Guérin s’est voulu homme du Moyen Age et ses œuvres en sont les témoignages comme les enluminures et les miniatures inspirées des primitifs flamands. Comme les artistes du 15e siècle, il ne travaillait que sur commande. Le triptyque revient de manière systématique dans sa production à partir de 1921 et l'artiste s’attache à l’iconographie des scènes de pardon, des pélerinages. À la fin de sa vie, sa philosophie se tourne vers une vision plus taoïste de l’univers. Ses paysages à l’aquarelle reflètent un art largement inspiré des œuvres japonaises ou chinoises, mêlant petits personnages et horizons oppressants qui occupent la totalité de la composition. Sa clientèle choisie témoigne de sa vision très élitiste de l’art.

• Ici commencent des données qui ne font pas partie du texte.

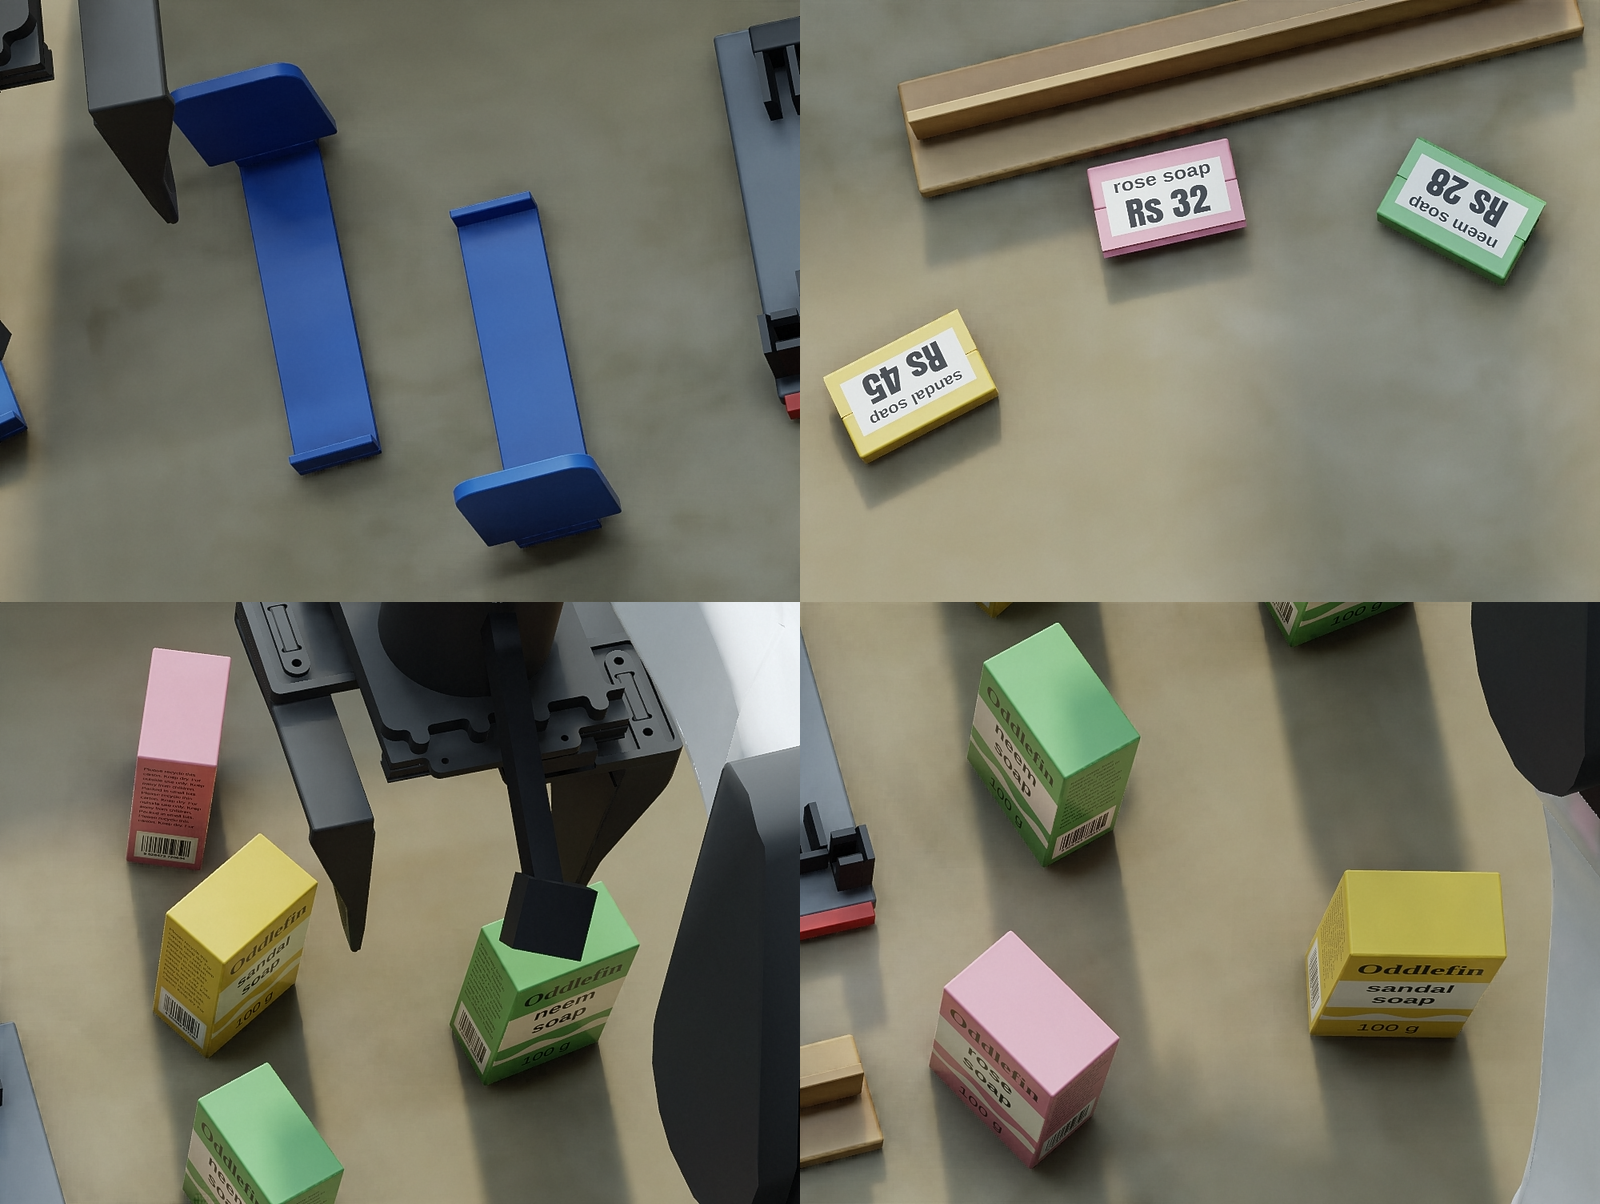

Comment expliquez-vous qu’il soit tombé dans l’oubli ?
Philippe Le Stum.
On peut effectivement parler d’un oubli institutionnel devant le manque d’intérêt des conservateurs de remettre à l’honneur cet artiste régional. Ses œuvres continuent cependant à passer en maisons de ventes et restent très prisées par les collectionneurs. Aujourd’hui la plus grande partie de sa production est détenue par des amateurs férus de culture bretonne.

La redécouverte des peintres locaux fait-elle partie de votre politique d’exposition ?
Philippe Le Stum.
Les recherches effectuées sur la production de l’artiste, environ 100 œuvres, nous ont permis de localiser ses tableaux : quatre appartiennent au musée des Beaux-arts de Rennes, deux autres à Saint Brieux, à Nantes et à notre collection. Nous sommes fiers d’avoir acquis le triptyque du Pardon de Notre Dame de la joie Penmarc’h. Effectivement, nous nous sommes fait une spécialité de remettre en valeur la peinture bretonne. Cette exposition permet d’étudier un sujet pointu tout en restant accessible au grand public. Notre prochaine exposition explorera la légende de la ville d’Ys, citée engloutie, très appréciée des artistes.